The banks need another bailout and countless homeowners cannot handle their mortgage payments, but one group is paying its bills: the dead.

The people on the other end of the line often have no legal obligation to assume the debt of a spouse, sibling or parent. But they take responsibility for it anyway.

Dead people are the newest frontier in debt collecting, and one of the healthiest parts of the industry. Those who dun the living say that people are so scared and so broke it is difficult to get them to cough up even token payments.

Collecting from the dead, however, is expanding. Improved database technology is making it easier to discover when estates are opened in the country’s 3,000 probate courts, giving collectors an opportunity to file timely claims. But if there is no formal estate and thus nothing to file against, the human touch comes into play.
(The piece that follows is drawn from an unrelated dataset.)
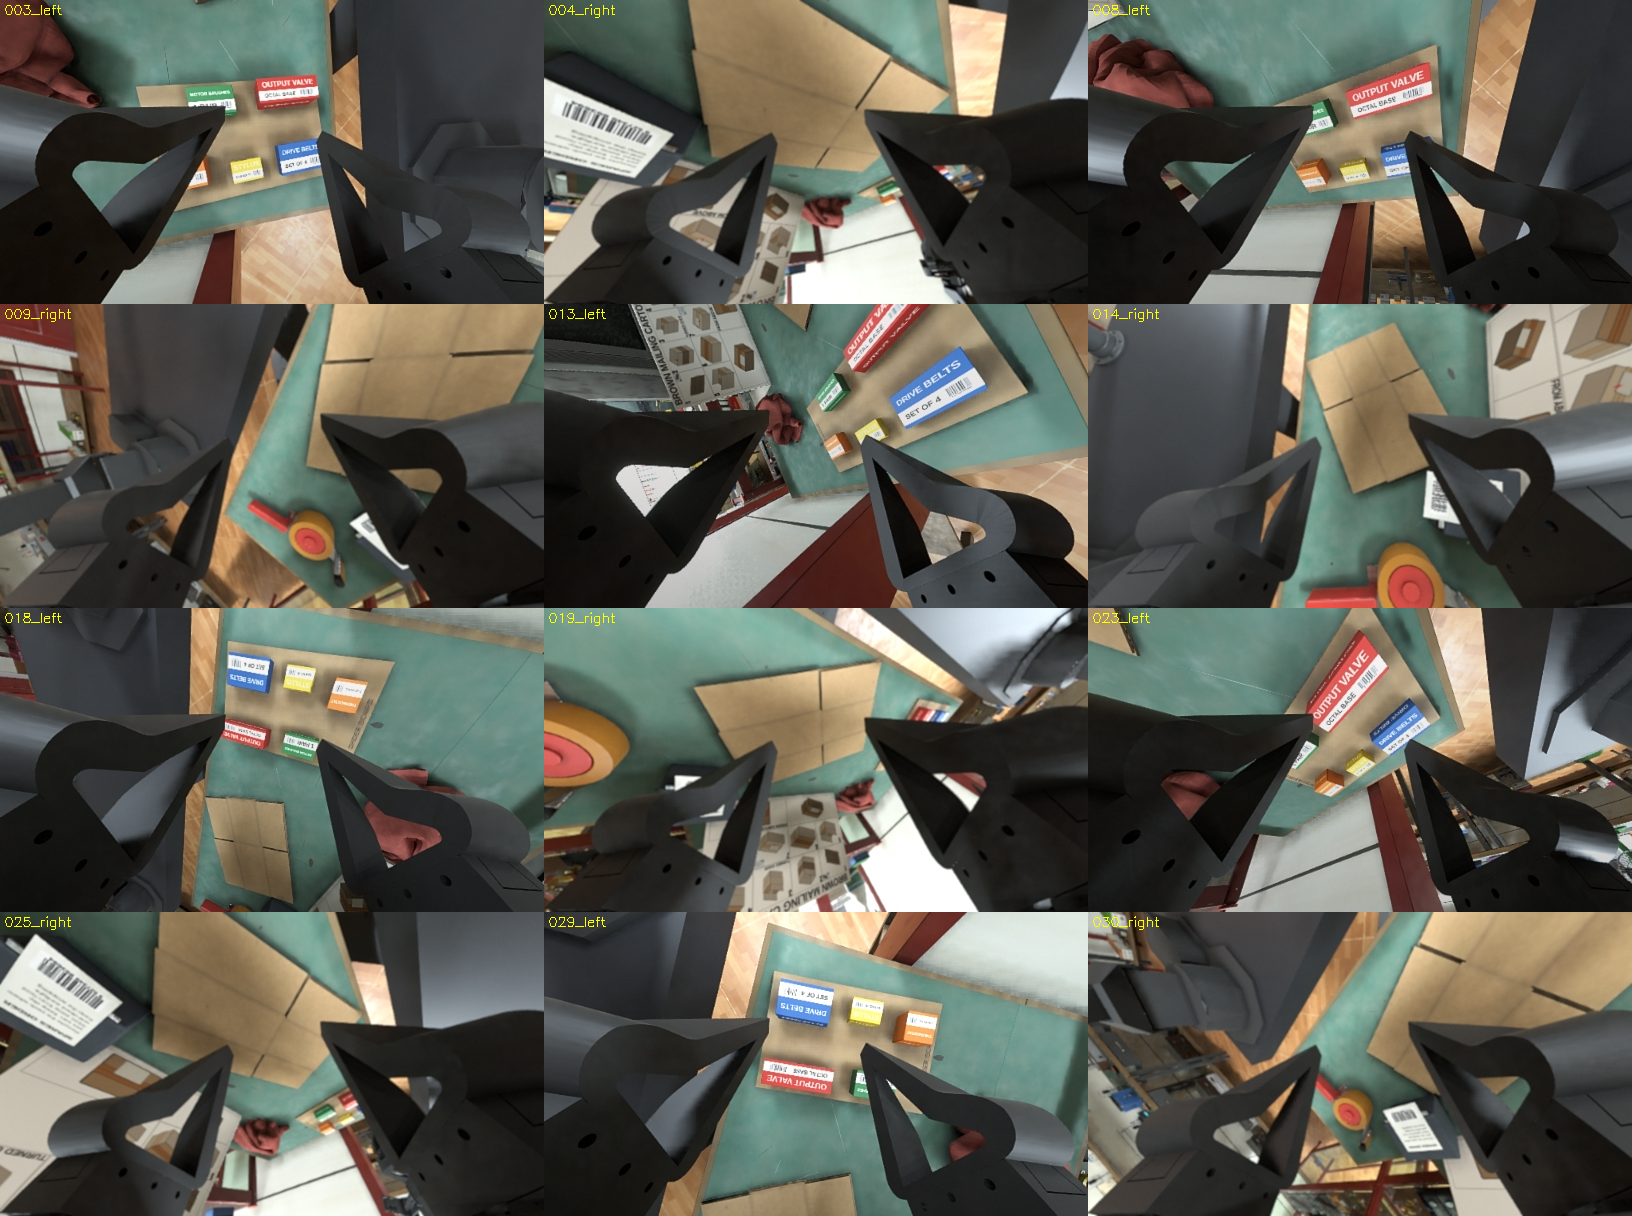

New hires at DCM train for three weeks in what the company calls “empathic active listening,” which mixes the comforting air of a funeral director with the nonjudgmental tones of a friend. The new employees learn to use such anger-deflecting phrases as “If I hear you correctly, you’d like…”

Not everyone has the temperament to make such calls. About half of DCM’s hires do not make it past the first 90 days. For those who survive, many tools help them deal with stress: yoga classes and foosball tables, a rotating assortment of free snacks as well as full-scale lunches twice a month. A masseuse comes in regularly to work on their heads and necks.

If a relative is more focused on denial or anger instead of, say, bargaining, the collector offers to transfer him to the human resources company Ceridian LifeWorks, where “master’s level grief counselors” are standing by. After a week, the relative is contacted again.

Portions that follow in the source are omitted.